Вот он какой в оживающих воспоминаниях, мой первый муж — Сеня. Вначале, в полудетстве, что-то промелькнуло во мне от ребячьей влюбленности, но, увы, не понимала я, когда решила стать его женой, что годы давно унесли эту крошечную влюбленность. И потерпели мы оба фиаско. Ни он меня не любил, ни я его. В себе уже как-то разобралась, а он... Был ли он вообще наделен даром любви? Ох, сомневаюсь. Внимательный, щедрый, работяга, отличный муж для примитивной обывательницы-жены. Но полноценной любви не было бы и к такой, только бы отвечала на его ласки, на его сладкие словечки — в награду за доброту, за подарки, за мягкий характер.

«Русеночек! Золотко!» — вот и все.

Стала я потихоньку ускользать от Сени. Все чаще ночую дома, у мамы. Моя комната так и осталась моей. Но Сеню это не смущает, приходит на Святославскую, находит меня и здесь, часто, как ни в чем не бывало, остается на ночь. Не представляю, как он расценивал тогда мое поведение, мое отношение к нему, почему даже не попытался найти путь к моему сердцу. Пустой человек? Наверно, да. Способный, добрый, трудолюбивый, поверхностно обаятельный, очень поверхностно развитый, а в общем — пустой.

Зимой 1932—1933 года я не училась в институте, была в годичном отпуске по болезни. Здоровье мое к зиме снова стало хуже. Часто нападали приступы и слабости, и головокружения.

Сеня делается все более чужим. В конце концов, он увлекся женой своего начальника, красивой блондинкой. Я видела, как он на нее смотрит, когда они сидят в столовой за одним

 

- 131 -

столом. А я, раза два застав его там, садилась в соседней комнате. Ласково смотрит, с нежностью. Бедный Сеня! Искренне я его тогда пожалела, хоть и не была уверена в том, что этот его ласковый взгляд говорит о чем-то серьезном.

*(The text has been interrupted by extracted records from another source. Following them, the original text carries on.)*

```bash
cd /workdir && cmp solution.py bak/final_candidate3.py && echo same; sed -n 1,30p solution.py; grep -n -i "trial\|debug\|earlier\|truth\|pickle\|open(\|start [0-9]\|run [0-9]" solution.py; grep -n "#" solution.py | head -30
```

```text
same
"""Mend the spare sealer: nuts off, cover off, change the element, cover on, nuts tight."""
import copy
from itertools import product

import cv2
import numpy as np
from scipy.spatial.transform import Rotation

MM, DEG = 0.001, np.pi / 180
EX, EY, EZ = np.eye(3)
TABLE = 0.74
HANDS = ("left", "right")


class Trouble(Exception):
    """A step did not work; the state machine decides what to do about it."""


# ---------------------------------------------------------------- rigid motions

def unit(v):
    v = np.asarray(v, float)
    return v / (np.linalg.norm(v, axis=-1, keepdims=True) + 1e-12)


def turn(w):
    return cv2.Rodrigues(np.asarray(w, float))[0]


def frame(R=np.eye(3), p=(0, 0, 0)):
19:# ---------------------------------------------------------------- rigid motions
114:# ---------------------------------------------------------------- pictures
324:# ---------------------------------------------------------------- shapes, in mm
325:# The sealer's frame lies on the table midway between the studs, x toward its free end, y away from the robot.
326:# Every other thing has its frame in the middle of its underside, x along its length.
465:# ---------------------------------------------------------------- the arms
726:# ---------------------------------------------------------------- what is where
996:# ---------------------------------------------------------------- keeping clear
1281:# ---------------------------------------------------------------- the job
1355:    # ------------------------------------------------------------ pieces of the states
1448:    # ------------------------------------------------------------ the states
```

Ну, решила я тогда, пора мне поставить точку на наших отношениях. К вечеру Сеня — тут как тут. Ласков, мил, будто мы с ним идеальные, истосковавшиеся в разлуке супруги. Остался ночевать... Но в эту же ночь я решительно сказала ему, что нам надо разойтись окончательно: «По сути, мы уже разошлись. И ты сам положил начало нашему отчуждению, ведь ты не перевез к себе почти ничего из моих вещей, когда меня не было в Киеве».

Сеня, против моего ожидания, был сильно огорчен. Просил, чтобы все осталось по-прежнему. Но я твердо стояла на своем.

И ушел Сеня — уже навсегда — в свою жизнь, в свои заботы. Встречались обыкновенно, даже целовались при встрече, изредка он заходил к нам, по-прежнему дружил с мамой. Ладно, прощай, Сеня, иди своей дорогой и прости меня, если можешь, за все, что пережил из-за меня, хоть и знаю я, что все эти переживания облегчены твоей благодарной поверхностной натурой.

Печалило меня и то, что с Толей, которого я искренне любила, пришлось совершенно расстаться. Я перестала бывать у Сени, Толя перестал приходить к нам. Потом уж я узнала, что не дала ему, бедному, такому любимому и обласканному в раннем детстве, не дала ему судьба счастья.